Un potentat surpuissant, violent et ardent collaborateur de la colonisation au Maroc. Telle est l’image laissée par la tribu des Glaoua à l’indépendance du royaume. Mais qu’en est-il réellement ? Mohamed Oujamaâ, spécialiste de la question, vient apporter la nuance d’un historien. Il nous explique l’origine et l’essor de cette seigneurie de l’Atlas, s’attarde sur les personnalités de Madani et Thami El Glaoui, et nous fait comprendre les enjeux de la bataille de mémoire, perdue par la célèbre famille des Pachas de Marrakech. Une plongée dans les coulisses d’une histoire-miroir de celle, complexe, du Maroc sous domination coloniale…
D’où vient la famille des Glaoui et comment s’est-elle développée dans l’Atlas ?
Les Glaoui ou Mezouari, de leur nom d’origine, formaient initialement une seigneurie locale de Telouat, dans la région de Ouarzazate, dans le versant sud du haut atlas central.
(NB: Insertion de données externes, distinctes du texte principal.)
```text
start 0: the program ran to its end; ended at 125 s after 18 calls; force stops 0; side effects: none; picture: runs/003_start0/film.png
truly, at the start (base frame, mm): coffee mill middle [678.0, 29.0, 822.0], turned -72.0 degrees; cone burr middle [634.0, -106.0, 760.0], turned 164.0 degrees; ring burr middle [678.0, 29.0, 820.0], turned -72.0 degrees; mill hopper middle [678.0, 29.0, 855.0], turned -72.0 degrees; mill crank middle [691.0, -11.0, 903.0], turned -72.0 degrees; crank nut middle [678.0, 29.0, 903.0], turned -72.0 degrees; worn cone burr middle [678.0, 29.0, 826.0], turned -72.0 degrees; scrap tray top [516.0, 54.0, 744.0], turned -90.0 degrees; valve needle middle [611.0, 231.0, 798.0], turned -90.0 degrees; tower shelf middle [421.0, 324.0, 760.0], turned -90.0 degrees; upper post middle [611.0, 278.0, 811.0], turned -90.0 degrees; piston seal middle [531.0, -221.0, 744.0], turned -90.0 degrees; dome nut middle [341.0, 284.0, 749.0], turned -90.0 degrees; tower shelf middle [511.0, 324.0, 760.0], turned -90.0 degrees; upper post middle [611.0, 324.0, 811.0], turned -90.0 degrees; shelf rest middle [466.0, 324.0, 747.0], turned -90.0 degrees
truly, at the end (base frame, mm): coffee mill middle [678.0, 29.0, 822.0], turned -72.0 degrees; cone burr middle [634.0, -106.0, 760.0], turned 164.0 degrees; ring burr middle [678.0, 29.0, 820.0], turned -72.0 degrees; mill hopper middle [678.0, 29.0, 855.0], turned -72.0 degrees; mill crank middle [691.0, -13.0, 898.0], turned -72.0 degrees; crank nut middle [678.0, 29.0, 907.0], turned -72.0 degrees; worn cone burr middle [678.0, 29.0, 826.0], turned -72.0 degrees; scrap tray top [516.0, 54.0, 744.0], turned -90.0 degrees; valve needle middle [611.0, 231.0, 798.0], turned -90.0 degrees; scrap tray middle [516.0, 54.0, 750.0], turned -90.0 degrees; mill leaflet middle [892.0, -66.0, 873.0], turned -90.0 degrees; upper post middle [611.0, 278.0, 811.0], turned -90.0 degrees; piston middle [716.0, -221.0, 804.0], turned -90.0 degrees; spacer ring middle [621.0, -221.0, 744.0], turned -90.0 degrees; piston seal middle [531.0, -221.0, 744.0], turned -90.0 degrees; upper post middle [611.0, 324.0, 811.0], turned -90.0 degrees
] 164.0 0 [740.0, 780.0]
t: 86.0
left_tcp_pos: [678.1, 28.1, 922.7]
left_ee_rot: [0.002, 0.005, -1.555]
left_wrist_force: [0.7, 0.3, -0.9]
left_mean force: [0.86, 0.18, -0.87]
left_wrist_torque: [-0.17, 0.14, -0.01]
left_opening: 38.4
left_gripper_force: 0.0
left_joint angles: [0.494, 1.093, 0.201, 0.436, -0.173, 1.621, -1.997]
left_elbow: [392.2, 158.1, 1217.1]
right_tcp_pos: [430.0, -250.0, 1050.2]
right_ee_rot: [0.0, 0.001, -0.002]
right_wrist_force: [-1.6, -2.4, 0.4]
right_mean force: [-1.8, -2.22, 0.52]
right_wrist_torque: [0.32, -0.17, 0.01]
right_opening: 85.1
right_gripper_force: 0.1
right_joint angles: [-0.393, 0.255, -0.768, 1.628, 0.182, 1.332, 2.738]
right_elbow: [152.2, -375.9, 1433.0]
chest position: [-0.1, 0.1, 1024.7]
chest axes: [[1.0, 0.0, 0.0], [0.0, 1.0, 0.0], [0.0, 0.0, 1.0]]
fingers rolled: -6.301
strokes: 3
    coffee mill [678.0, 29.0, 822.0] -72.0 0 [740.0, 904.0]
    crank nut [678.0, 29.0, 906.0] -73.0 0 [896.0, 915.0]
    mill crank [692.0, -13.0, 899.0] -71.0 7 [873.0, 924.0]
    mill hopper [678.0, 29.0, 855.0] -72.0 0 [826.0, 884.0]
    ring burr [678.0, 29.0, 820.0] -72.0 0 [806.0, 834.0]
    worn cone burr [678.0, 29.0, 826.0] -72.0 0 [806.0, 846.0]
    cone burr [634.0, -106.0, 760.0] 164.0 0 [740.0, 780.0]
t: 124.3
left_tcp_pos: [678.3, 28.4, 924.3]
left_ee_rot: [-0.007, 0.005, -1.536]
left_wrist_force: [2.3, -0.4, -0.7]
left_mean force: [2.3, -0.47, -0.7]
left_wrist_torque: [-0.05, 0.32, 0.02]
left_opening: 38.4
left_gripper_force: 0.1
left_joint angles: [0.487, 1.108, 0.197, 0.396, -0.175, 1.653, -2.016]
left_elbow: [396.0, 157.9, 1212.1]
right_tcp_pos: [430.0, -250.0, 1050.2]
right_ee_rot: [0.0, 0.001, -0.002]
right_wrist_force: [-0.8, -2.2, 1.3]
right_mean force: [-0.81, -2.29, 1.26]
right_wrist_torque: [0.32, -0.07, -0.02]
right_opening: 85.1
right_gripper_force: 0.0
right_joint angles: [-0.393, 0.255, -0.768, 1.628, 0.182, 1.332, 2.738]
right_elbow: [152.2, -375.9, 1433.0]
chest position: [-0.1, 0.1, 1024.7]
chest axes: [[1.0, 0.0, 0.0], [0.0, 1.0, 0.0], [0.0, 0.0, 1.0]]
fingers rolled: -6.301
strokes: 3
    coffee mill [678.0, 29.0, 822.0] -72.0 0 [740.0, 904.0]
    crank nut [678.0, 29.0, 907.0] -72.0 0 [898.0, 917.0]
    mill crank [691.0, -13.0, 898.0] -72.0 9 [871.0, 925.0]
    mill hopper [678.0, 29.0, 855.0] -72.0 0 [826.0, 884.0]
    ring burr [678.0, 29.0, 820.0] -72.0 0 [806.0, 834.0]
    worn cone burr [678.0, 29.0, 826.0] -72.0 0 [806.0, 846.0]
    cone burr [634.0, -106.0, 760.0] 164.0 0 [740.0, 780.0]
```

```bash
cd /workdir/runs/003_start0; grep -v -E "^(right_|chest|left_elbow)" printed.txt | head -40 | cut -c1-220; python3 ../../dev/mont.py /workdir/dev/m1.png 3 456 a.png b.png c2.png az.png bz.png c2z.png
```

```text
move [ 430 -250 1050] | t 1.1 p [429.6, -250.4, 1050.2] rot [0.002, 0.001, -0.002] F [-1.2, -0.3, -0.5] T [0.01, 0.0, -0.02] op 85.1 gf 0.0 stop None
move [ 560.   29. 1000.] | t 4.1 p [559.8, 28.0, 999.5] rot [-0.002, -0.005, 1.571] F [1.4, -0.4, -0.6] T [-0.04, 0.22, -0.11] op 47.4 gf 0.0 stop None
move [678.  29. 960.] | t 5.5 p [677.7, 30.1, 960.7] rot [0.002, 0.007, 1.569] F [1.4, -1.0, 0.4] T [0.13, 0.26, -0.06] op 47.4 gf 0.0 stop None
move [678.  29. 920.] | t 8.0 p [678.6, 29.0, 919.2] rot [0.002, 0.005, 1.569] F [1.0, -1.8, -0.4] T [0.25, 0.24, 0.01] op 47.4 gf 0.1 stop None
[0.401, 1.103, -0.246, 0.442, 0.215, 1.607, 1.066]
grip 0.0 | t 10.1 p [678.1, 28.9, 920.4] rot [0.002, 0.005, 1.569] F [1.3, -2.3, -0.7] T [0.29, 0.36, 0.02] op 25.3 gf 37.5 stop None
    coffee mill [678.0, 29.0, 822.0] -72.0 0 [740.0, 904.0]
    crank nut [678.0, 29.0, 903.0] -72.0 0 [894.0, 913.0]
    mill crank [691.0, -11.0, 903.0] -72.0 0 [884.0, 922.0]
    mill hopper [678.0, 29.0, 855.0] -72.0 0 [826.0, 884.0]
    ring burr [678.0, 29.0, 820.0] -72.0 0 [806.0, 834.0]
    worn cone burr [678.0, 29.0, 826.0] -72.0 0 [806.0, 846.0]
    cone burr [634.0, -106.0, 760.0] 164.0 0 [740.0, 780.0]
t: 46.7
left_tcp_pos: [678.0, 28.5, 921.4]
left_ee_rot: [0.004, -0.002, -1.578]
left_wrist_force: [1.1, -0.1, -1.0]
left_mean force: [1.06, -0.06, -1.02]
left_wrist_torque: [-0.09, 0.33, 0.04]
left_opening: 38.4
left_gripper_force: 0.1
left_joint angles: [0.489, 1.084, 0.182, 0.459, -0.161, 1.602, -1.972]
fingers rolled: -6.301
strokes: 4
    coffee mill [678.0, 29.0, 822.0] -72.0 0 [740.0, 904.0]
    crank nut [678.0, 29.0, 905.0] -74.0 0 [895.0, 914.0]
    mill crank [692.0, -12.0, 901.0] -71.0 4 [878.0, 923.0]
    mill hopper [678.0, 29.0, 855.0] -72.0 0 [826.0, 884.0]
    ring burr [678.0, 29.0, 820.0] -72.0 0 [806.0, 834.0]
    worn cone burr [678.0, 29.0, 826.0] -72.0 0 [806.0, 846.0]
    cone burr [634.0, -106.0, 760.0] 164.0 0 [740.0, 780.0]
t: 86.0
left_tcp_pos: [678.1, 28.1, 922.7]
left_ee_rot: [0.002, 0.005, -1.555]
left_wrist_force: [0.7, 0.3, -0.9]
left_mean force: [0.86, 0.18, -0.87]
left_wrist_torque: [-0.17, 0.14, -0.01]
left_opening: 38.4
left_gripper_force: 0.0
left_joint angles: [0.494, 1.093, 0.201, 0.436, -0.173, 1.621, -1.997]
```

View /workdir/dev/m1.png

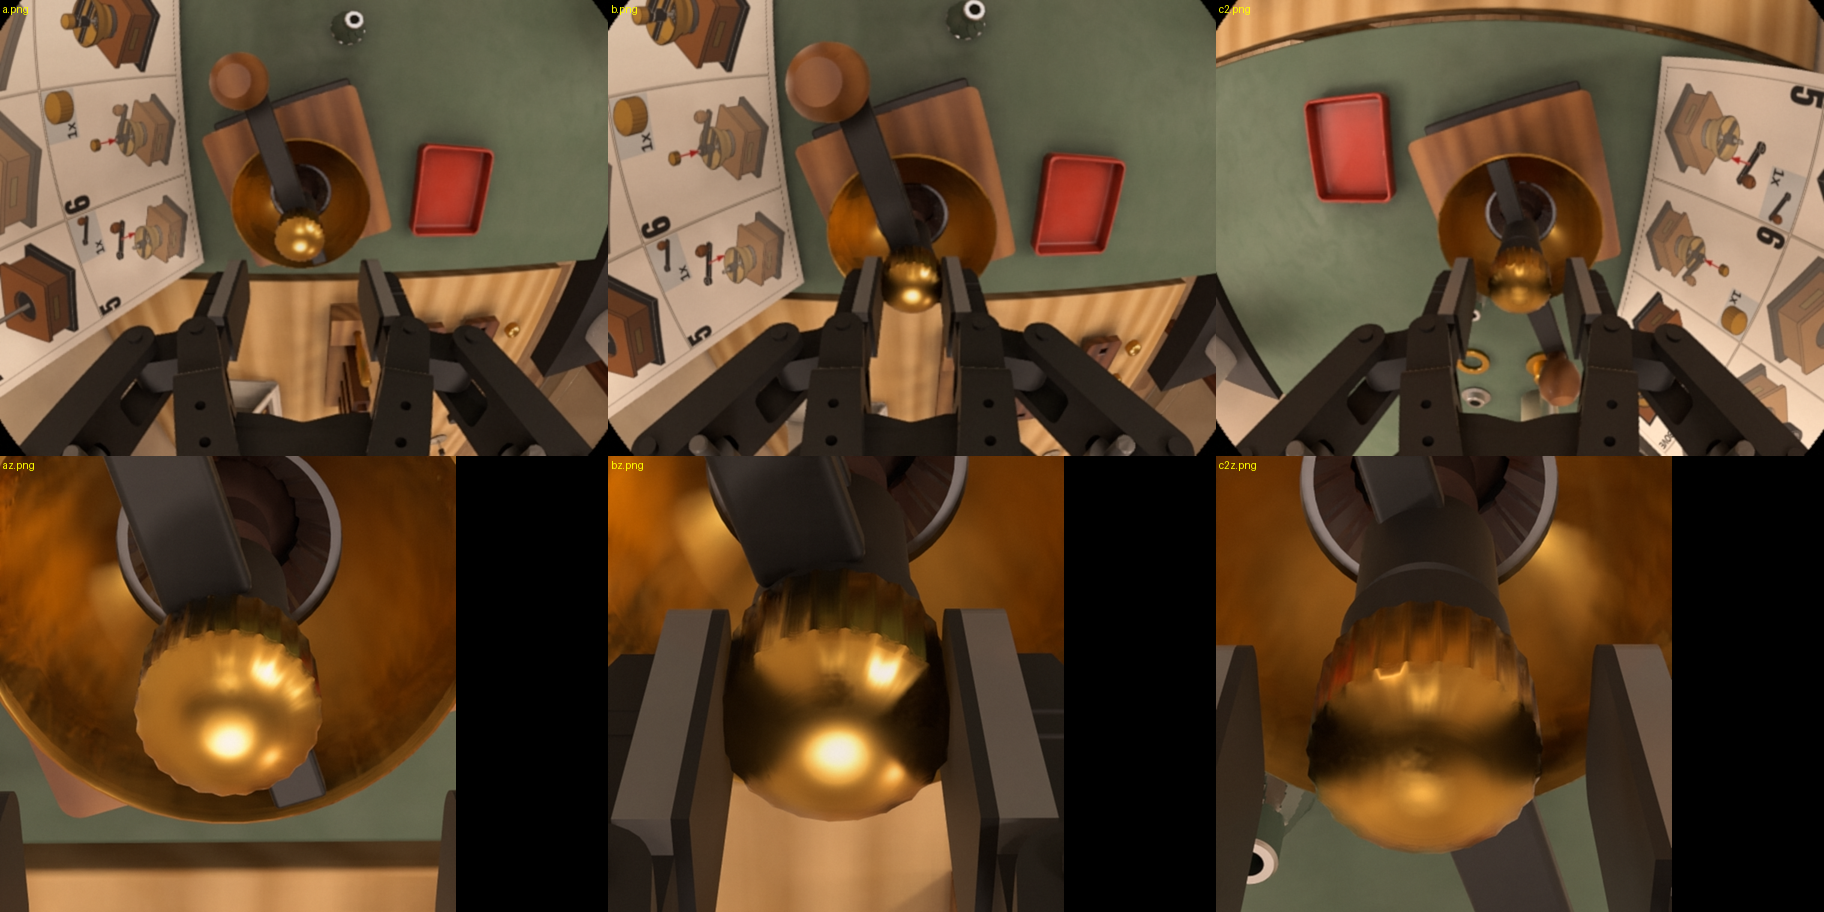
Ils se sont établis autour du Tizi n’ Tichka, qui s’appelait d’ailleurs Tizi n’ ou Glaou, soit le col du Glaoui. Cette famille, qui a hérité de la richesse de leurs ancêtres, a pris de l’importance sous le règne de Moulay Abderrahmane (1822-1859) qui, par dahir, leur octroie le titre de caïds du versant sud de l’Atlas. Les Glaoui passent donc de simples cheikhs d’Amghrar à celui de précepteurs d’impôts dans toute la région. C’est le début de leur montée en puissance puisqu’ils ne sont plus seulement des gardiens des us et coutumes d’un système tribal amazigh, mais désormais garants du droit religieux, le «chraâ» directement rattaché au pouvoir makhzénien. L’histoire de cette famille est également rattachée à une filiation chérifienne, quifait donc de ses membres des descendants du Prophète par les Idrissides, puis par les Saâdiens. Or, il faut se méfier de la véracité de cette affiliation qui sacralise en quelque sorte les chérifs, qui sont détenteurs d’une sorte de «baraka» les plaçant au dessus de la masse. Les Glaoui, comme tant d’autres, avaient besoin de ce titre dans leur quête d’une puissance légitime.
Comment les Glaoui ont-ils renforcé leur lien avec le Makhzen avant l’instauration du Protectorat ?
Dans la seconde moitié du XIXèmesiècle, le Maroc est au plus mal. Les défaites militaires successives face à la France à Isly (1844), puis l’Espagne à Tétouan (1860), ont réduit son économie à néant. Afin de payer les indemnités et les dettes de guerre, le sultan a en quelque sorte hypothéqué l’économie tribale du pays. Les Glaoui ont été sollicités par le Makhzen pour contribuer à l’effort financier et, en contrepartie, ont pu récolter tous les impôts du sud de l’Atlas. Outre l’exploitation d’un important gisement de sel, la tribu est devenue l’autorité suprême dans de vastes régions du Maroc, engrangeant ainsi une plus grande fortune encore. Les liens avec le Makhzen se resserrent davantage sous Moulay Hassan (1873-1894), qui offre du matériel militaire à la tribu dont une pièce du terrible canon Krupp. Un avantage dont sait tirer profit Madani El Glaoui, chef de la tribu.